Bill said stiffly. “It was one of that set of kitchen knives, with wood handles, and fine beveled steel blades. Wonderful knife. Blade was eight inches long and one and one-fourth inches wide.”
“You’re sure it wasn’t a bone-handled pocketknife? With a blade that folded into the handle?”
Hiram interrupted. “Saito’s knife was almost too big to be called a pocketknife. However, the blade did fold into the handle. Saito had had it a long time. I didn’t know he carried it on him, though.”
“A knife of that kind wasn’t found on the body,” Bill said.
“How many knives were there in that kitchen set, Hiram?”
“Originally eight, I think.”
“Then two are missing?” Patrick turned to Bill. “One is in our car. I’ll tell you why later on.”

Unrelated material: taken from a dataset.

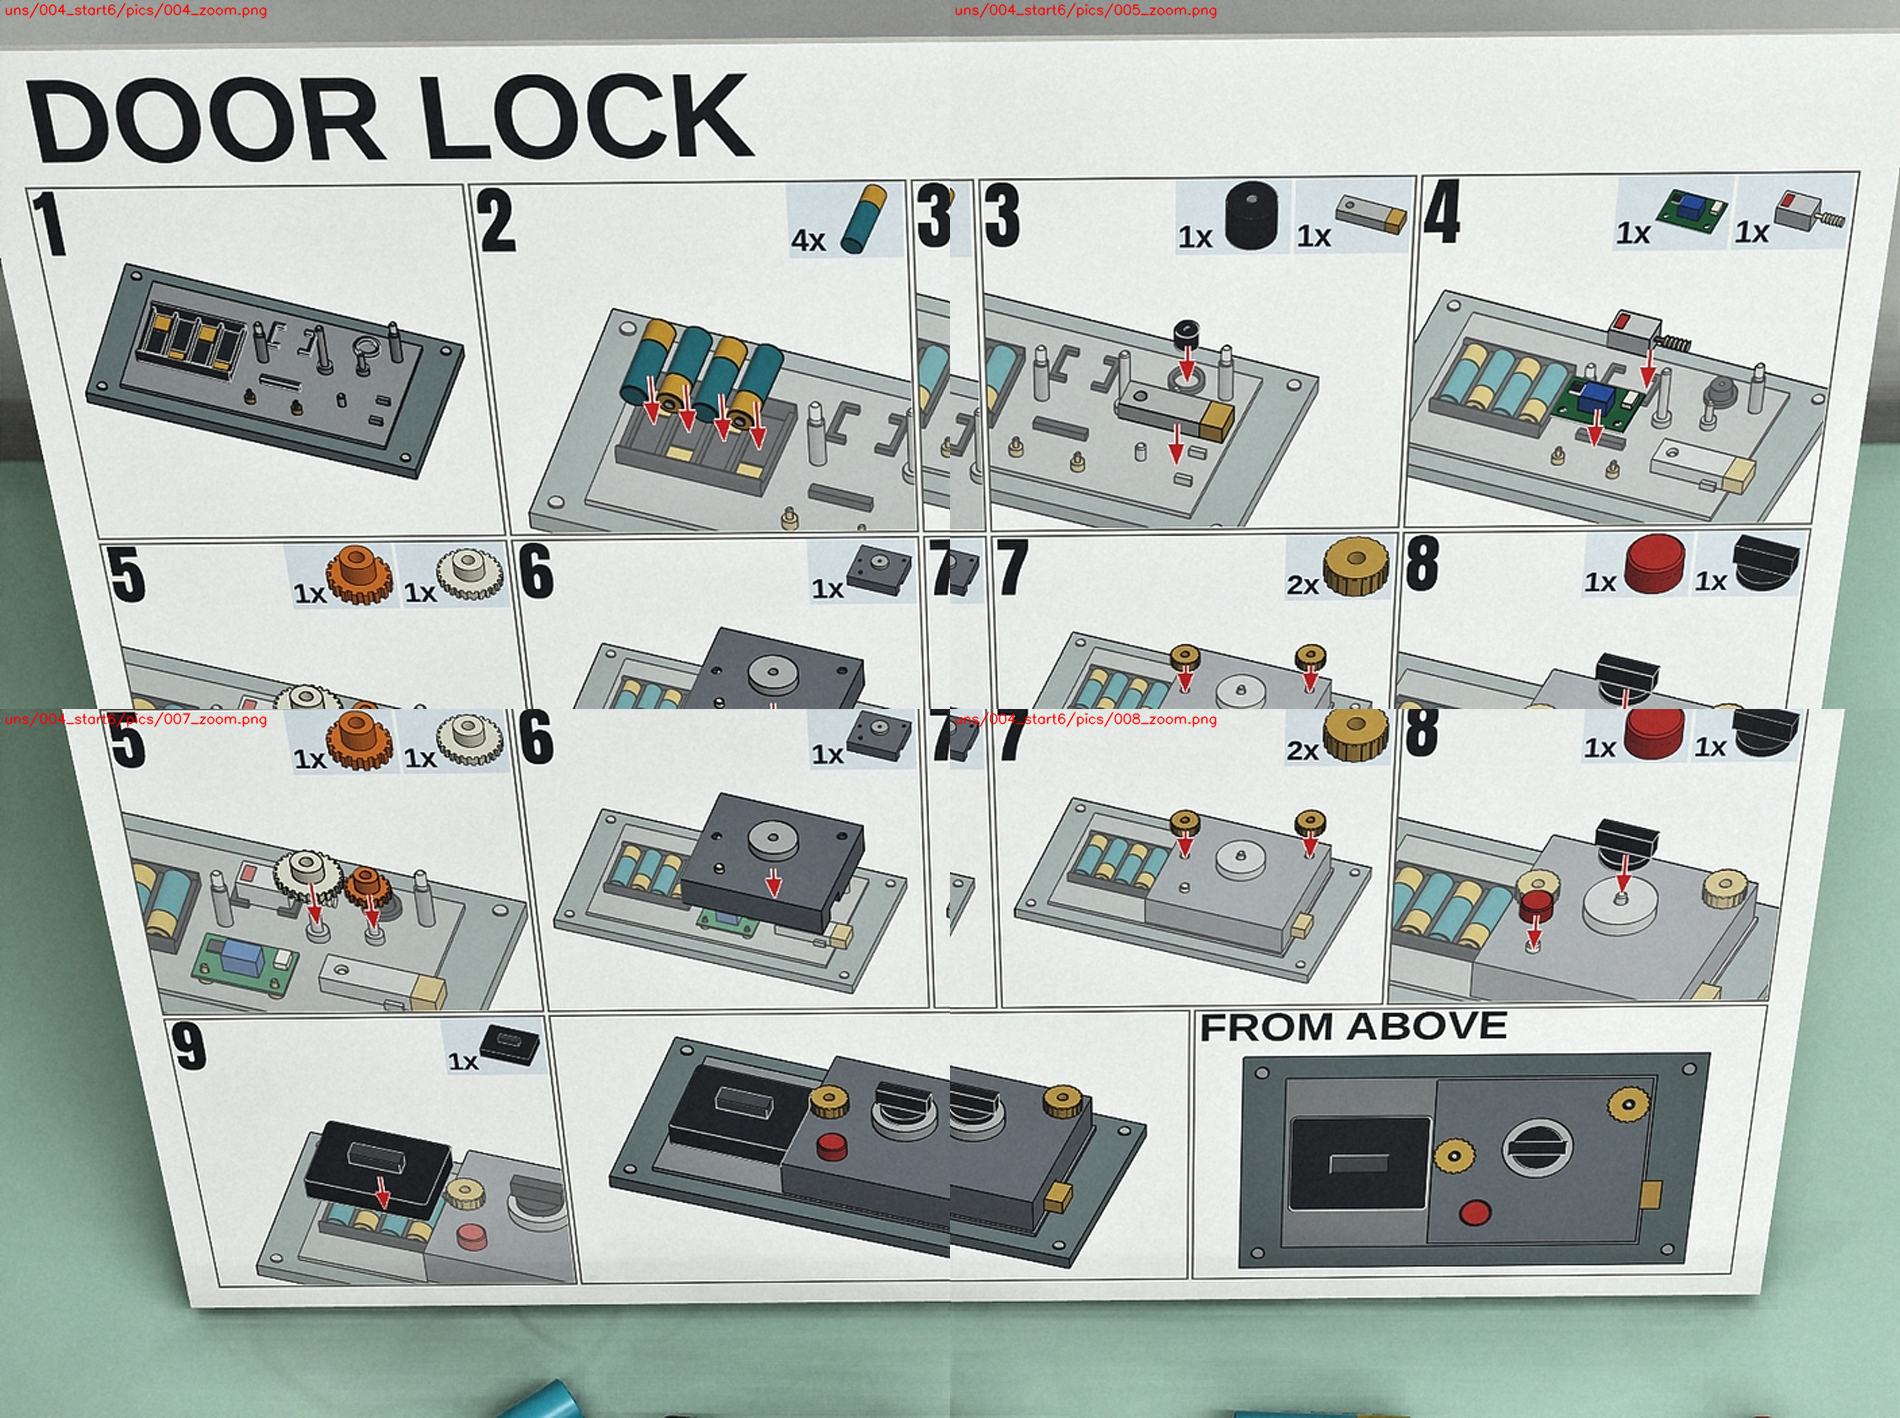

“Well, I don’t know,” Hiram said, “about the knives. One doesn’t pay much attention to that kind of thing, really. Perhaps one was lost or something? After all, I wouldn’t notice a thing like that, as a rule.”
“Two are missing,” Bill Jonas said, firmly. “We found one in Tim Ryan’s bag along with the white coat and the ring which belonged to Sieger, and one in the corpse, and—see here, these people had all better be searched. Chances are somebody is running around carrying that extra kitchen knife. Maybe Saito’s, too. Two deadly weapons in the hands of somebody who knows how to use them.”
“Where is Tim Ryan?” Patrick asked.
“Oh, my God!” Bill said. He lunged out, saying, “Not that it matters, he won’t do anything.”
The nurse said primly, “If I may say so, I don’t think the doctor would approve of this kind of talk in the presence of a patient.”
“Of course not,” Patrick said. He apologized and the nurse smirked because she had said her piece, and we left the room.
In the hall Bill was coming back up the stairs from the kitchen. Saying “He’s faded,” he loped towards the front entrance to look for Tim, and Patrick and I went into the living room.
The doors were indeed soundproof. When we opened the door from the hall the record-player was playing again the “Pavane for a Dead Infanta.”
“How creepy, Pat!”
There was no one at all in the room. The fire leaped in the fireplace and as we entered the door the stately tune ended, the mechanism gave a little cluck as it moved back and the Pavane started all over again. I made a move to stop the thing but Patrick said, “Let it go.” He had gone to a window on the terrace.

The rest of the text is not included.